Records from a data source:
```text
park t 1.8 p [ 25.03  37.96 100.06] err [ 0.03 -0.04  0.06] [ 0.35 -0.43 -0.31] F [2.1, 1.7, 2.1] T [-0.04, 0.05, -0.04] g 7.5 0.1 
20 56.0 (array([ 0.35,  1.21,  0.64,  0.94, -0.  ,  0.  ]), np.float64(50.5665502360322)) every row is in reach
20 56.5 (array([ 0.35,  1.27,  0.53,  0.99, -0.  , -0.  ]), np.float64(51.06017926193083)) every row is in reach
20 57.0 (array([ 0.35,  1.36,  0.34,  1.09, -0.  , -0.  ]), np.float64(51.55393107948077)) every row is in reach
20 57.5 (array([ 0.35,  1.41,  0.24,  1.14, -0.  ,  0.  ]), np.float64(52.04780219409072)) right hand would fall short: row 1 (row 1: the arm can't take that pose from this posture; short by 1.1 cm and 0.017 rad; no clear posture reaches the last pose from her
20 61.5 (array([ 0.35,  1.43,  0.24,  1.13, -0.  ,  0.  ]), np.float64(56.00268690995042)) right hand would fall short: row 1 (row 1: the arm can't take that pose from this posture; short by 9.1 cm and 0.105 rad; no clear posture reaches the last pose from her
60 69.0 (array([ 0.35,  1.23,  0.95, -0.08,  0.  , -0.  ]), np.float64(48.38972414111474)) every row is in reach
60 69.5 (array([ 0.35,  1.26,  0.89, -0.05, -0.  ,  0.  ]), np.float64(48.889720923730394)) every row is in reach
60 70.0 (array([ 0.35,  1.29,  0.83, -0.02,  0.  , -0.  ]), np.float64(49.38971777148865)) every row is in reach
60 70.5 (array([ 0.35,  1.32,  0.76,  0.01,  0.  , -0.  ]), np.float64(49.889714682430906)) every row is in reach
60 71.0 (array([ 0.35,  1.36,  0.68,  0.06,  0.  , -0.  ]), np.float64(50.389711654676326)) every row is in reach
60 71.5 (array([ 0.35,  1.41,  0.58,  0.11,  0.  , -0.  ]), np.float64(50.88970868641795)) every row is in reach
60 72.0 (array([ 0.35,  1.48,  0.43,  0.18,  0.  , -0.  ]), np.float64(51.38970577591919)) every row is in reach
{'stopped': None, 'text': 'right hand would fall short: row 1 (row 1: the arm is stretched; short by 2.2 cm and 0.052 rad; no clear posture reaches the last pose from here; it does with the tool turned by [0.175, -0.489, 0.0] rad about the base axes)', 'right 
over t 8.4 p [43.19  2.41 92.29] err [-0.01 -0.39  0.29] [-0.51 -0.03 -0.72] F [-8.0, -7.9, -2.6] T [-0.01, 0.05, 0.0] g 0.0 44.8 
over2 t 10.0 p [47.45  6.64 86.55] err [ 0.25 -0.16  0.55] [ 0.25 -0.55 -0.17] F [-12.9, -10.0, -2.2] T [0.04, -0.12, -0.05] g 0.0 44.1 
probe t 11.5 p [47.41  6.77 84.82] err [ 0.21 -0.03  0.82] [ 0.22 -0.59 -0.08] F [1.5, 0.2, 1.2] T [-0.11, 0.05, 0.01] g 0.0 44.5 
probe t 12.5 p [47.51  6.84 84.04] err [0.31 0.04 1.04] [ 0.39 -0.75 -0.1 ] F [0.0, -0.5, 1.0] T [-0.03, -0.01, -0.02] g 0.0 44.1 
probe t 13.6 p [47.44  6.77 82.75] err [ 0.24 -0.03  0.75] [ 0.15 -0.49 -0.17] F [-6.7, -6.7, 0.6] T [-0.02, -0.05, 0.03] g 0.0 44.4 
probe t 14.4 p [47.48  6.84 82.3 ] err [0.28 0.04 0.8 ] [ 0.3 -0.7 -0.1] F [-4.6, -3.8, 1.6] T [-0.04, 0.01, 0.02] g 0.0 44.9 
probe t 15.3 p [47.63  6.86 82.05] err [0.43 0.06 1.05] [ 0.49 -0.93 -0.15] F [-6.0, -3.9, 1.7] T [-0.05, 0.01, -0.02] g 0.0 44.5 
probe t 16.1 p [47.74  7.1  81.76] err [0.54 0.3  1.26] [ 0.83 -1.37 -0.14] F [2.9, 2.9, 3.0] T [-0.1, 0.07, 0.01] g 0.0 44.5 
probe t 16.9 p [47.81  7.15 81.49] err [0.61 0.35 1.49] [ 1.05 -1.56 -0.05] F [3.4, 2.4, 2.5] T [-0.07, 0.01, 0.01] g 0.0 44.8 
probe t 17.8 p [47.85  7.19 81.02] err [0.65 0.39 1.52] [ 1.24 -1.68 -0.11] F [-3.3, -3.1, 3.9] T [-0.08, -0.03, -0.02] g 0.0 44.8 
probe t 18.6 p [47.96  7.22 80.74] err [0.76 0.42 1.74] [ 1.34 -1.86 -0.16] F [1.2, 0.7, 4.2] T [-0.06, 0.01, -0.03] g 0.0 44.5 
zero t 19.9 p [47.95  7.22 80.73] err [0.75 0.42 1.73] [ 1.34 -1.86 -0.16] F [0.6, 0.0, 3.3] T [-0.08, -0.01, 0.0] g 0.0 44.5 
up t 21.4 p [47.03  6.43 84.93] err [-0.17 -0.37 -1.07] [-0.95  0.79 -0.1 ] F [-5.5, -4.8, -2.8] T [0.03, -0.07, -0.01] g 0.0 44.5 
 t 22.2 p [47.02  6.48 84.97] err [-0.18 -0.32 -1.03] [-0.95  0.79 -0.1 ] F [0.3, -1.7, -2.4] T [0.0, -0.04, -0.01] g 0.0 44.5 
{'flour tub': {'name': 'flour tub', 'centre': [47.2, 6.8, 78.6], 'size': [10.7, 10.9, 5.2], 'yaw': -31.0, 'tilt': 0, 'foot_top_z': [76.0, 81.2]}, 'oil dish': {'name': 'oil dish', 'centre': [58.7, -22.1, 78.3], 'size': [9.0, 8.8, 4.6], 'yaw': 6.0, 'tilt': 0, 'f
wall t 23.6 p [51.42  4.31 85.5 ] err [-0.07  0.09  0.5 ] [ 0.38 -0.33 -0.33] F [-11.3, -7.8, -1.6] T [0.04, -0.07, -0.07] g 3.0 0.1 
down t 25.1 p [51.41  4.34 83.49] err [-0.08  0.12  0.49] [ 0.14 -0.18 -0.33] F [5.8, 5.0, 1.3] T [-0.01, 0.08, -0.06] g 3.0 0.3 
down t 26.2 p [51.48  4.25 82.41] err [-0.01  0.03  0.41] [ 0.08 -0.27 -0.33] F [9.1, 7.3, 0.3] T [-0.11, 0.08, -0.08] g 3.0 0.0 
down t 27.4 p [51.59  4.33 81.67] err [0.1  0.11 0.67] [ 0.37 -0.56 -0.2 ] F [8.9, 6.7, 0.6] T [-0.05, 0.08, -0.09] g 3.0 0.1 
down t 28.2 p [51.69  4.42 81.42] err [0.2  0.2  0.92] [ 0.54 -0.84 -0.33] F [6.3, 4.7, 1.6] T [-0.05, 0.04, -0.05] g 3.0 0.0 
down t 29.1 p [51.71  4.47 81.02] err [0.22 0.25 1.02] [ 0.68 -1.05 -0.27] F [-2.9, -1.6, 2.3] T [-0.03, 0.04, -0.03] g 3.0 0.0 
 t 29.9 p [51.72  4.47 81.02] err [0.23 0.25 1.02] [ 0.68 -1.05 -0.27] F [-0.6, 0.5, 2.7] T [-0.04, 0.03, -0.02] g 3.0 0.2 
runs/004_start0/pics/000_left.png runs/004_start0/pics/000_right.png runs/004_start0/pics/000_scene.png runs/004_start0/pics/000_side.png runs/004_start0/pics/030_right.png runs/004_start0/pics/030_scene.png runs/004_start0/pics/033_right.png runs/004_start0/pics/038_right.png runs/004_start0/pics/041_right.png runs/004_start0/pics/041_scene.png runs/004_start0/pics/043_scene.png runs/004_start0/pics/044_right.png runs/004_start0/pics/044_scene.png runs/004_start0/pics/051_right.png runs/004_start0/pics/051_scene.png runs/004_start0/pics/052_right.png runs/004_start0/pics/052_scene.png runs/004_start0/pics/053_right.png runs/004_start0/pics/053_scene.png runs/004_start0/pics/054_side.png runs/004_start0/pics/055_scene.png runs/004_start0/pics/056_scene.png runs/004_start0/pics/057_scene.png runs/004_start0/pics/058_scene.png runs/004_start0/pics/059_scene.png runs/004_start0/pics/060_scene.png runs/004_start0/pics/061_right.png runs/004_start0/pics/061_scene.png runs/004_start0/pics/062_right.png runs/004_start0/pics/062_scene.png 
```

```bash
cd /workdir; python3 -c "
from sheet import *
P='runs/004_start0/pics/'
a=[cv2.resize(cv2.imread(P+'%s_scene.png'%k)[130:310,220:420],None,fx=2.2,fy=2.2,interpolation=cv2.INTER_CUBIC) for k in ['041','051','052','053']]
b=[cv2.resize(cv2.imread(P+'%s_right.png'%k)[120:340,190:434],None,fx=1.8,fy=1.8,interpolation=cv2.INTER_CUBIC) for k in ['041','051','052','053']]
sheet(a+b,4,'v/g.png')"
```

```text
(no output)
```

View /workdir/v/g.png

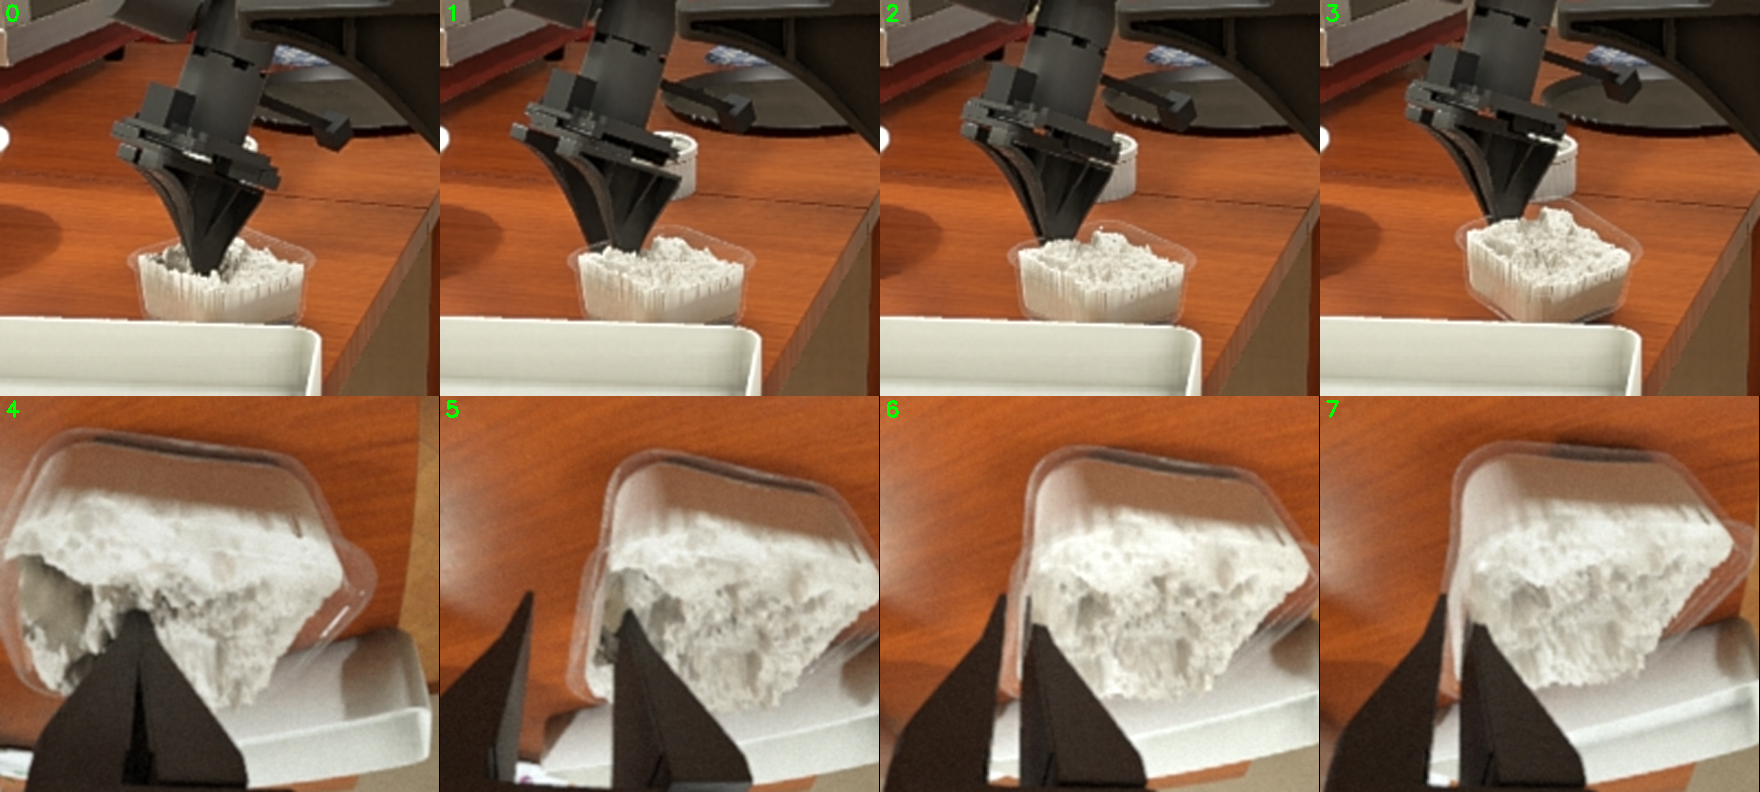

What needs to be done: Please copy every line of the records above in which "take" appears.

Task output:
20 57.5 (array([ 0.35,  1.41,  0.24,  1.14, -0.  ,  0.  ]), np.float64(52.04780219409072)) right hand would fall short: row 1 (row 1: the arm can't take that pose from this posture; short by 1.1 cm and 0.017 rad; no clear posture reaches the last pose from her
20 61.5 (array([ 0.35,  1.43,  0.24,  1.13, -0.  ,  0.  ]), np.float64(56.00268690995042)) right hand would fall short: row 1 (row 1: the arm can't take that pose from this posture; short by 9.1 cm and 0.105 rad; no clear posture reaches the last pose from her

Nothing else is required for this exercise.